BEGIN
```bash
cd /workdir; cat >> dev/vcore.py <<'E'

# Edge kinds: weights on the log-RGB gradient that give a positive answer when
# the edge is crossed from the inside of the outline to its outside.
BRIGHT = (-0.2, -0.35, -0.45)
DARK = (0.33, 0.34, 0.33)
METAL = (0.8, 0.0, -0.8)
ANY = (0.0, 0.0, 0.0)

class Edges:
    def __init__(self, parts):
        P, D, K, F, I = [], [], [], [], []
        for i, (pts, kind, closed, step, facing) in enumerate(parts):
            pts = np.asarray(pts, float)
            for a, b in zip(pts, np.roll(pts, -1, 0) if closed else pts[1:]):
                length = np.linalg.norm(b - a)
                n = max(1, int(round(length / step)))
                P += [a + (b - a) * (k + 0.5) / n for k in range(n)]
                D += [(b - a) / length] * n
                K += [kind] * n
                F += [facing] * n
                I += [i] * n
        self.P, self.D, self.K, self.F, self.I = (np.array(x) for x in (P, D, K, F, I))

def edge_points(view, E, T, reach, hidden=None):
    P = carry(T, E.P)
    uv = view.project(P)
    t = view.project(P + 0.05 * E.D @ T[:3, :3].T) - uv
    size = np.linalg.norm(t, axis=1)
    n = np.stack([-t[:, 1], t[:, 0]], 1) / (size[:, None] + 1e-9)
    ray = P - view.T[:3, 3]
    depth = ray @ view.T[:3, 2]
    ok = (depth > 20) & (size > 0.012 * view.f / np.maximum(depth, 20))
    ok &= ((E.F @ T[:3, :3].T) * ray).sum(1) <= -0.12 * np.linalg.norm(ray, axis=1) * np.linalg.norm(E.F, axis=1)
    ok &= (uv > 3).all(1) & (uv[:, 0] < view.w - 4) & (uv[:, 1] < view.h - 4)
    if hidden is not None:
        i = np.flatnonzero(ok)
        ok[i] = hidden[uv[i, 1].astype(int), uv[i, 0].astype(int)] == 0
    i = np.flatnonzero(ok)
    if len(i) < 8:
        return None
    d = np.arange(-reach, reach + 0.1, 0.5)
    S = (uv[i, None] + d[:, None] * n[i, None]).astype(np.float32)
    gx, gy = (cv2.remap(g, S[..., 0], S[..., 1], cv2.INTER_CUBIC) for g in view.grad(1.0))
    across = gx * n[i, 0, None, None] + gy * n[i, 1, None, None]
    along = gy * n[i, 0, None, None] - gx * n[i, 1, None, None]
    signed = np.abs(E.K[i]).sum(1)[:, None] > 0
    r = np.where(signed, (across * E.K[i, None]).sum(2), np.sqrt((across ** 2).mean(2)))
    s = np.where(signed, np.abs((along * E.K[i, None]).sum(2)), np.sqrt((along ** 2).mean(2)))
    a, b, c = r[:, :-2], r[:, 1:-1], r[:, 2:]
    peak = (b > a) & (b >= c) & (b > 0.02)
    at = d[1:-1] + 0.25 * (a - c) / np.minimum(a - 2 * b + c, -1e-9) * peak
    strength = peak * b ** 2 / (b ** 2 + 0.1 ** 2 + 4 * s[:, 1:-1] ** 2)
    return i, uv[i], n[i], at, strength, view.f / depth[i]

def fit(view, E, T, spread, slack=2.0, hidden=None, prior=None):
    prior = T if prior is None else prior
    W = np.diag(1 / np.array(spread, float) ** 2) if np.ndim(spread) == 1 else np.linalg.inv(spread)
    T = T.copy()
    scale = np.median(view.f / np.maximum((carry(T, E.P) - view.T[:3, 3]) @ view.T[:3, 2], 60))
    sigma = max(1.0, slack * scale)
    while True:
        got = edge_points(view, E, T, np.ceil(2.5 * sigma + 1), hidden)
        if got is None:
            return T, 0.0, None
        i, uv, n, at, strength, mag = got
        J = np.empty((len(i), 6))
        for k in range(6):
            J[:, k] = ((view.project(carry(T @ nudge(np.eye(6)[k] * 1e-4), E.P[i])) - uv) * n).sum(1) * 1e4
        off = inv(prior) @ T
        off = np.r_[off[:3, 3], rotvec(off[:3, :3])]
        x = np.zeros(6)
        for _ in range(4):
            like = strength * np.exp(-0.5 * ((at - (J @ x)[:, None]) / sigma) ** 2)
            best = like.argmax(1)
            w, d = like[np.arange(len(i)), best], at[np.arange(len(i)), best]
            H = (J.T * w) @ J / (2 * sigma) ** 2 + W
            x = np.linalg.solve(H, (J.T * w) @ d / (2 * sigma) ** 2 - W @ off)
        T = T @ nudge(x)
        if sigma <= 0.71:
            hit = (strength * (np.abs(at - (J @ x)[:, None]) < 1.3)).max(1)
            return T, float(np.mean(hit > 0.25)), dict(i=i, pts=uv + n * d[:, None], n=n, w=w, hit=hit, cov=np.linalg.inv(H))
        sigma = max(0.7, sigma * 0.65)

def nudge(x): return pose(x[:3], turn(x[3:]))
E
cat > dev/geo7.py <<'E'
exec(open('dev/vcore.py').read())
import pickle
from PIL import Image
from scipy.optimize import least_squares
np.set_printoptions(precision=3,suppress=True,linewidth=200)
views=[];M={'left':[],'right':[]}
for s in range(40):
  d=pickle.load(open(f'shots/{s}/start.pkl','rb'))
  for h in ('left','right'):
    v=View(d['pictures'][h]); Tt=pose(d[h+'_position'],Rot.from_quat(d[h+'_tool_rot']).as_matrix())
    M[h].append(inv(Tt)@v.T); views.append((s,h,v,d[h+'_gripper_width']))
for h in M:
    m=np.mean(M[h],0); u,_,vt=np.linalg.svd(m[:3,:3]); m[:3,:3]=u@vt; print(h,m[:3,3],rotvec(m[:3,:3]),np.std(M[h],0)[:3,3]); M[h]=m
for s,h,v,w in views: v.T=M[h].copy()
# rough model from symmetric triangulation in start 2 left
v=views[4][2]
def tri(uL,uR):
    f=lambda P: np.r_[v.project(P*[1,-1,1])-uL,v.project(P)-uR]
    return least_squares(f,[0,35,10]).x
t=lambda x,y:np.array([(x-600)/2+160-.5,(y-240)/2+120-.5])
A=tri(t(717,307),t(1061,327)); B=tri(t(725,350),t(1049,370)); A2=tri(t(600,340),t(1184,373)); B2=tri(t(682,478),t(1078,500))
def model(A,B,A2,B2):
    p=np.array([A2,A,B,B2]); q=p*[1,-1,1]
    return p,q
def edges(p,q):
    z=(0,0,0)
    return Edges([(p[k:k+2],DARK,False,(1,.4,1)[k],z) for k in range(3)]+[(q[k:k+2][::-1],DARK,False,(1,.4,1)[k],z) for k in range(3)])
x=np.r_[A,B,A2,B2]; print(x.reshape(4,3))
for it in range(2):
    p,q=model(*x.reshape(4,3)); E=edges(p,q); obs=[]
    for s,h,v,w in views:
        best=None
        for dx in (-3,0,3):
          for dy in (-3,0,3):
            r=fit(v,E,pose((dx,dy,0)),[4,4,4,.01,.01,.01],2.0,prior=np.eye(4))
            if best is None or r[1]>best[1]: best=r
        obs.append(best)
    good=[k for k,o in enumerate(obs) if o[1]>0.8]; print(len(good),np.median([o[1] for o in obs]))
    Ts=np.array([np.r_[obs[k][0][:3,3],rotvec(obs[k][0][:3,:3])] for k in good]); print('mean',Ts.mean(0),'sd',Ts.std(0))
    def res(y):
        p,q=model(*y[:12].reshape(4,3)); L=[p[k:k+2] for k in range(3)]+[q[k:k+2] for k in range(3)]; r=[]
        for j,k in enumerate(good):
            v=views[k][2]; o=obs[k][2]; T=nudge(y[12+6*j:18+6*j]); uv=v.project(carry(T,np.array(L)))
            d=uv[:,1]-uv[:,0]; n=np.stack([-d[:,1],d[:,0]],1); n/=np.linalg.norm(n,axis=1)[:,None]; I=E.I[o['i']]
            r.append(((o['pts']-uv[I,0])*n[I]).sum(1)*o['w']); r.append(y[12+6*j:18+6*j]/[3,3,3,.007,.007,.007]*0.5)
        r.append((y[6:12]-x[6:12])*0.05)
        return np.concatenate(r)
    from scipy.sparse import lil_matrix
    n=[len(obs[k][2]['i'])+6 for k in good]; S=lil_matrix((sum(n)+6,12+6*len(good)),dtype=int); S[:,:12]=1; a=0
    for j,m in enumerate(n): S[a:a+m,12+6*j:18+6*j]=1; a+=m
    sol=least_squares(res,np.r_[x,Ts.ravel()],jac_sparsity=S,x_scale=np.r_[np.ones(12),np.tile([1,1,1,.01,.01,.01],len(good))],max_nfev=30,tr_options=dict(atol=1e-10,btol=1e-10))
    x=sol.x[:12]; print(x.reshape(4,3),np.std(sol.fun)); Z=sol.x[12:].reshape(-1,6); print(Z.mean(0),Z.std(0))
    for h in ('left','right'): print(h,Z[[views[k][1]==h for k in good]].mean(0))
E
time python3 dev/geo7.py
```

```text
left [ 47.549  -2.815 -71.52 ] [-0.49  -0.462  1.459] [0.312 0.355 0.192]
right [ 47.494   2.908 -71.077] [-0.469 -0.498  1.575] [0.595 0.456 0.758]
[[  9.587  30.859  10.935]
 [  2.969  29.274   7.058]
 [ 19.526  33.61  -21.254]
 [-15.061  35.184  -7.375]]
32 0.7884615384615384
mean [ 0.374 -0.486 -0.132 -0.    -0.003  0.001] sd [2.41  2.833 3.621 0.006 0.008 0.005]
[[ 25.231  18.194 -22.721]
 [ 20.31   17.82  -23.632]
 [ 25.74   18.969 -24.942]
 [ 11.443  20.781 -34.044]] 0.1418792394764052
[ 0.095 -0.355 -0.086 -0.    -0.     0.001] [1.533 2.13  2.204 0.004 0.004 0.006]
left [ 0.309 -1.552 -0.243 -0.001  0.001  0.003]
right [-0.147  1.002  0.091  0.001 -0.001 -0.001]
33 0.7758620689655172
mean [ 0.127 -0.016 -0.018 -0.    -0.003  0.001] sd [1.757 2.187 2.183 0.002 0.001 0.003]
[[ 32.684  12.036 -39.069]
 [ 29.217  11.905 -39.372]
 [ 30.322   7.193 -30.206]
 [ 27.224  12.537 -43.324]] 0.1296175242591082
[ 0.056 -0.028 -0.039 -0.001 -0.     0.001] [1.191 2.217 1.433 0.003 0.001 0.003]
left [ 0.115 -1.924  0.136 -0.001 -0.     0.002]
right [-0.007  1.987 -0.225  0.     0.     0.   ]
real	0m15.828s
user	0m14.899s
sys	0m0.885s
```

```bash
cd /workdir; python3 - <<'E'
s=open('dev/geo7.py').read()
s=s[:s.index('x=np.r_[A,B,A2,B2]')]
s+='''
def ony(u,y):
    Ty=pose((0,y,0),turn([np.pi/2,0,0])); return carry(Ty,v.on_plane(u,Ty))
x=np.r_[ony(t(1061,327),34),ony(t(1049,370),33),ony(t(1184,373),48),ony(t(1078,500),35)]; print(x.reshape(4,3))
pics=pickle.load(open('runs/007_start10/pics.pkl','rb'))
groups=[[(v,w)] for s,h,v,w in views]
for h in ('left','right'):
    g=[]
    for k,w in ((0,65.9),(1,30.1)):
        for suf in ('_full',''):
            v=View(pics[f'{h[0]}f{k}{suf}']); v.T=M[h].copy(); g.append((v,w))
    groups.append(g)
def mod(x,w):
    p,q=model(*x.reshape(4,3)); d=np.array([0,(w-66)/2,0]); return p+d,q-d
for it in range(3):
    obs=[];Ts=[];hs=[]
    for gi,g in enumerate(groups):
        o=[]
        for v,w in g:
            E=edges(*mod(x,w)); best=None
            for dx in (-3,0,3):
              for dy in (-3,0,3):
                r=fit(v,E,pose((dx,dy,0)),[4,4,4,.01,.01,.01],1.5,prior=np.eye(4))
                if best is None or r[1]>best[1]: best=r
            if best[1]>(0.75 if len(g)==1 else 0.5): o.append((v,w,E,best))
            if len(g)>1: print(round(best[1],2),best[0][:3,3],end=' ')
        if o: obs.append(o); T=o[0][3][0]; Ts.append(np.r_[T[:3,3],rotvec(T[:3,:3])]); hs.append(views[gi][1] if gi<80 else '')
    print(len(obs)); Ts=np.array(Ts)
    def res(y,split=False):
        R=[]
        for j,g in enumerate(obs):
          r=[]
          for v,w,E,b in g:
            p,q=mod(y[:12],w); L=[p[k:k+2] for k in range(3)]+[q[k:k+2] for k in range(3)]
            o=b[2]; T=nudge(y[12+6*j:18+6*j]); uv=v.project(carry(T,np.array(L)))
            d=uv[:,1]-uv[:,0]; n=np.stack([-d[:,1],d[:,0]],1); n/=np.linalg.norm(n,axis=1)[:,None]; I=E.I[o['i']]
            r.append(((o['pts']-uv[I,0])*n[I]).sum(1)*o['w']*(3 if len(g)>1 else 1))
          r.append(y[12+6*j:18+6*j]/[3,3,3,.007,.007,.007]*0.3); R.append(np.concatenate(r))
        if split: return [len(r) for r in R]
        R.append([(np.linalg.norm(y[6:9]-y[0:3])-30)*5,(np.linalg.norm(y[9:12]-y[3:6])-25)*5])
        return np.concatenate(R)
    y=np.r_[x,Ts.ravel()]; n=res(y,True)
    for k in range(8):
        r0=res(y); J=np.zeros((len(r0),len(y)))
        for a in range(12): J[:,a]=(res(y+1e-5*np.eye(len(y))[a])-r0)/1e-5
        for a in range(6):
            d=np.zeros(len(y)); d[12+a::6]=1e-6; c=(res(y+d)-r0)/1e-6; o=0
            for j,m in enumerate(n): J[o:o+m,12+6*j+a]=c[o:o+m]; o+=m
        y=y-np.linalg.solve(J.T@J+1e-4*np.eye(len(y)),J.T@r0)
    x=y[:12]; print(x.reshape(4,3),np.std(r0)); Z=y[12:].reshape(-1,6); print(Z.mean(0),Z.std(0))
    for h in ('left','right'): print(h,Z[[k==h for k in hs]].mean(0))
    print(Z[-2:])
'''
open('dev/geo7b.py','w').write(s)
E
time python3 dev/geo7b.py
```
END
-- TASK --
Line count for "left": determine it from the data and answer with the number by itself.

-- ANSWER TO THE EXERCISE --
9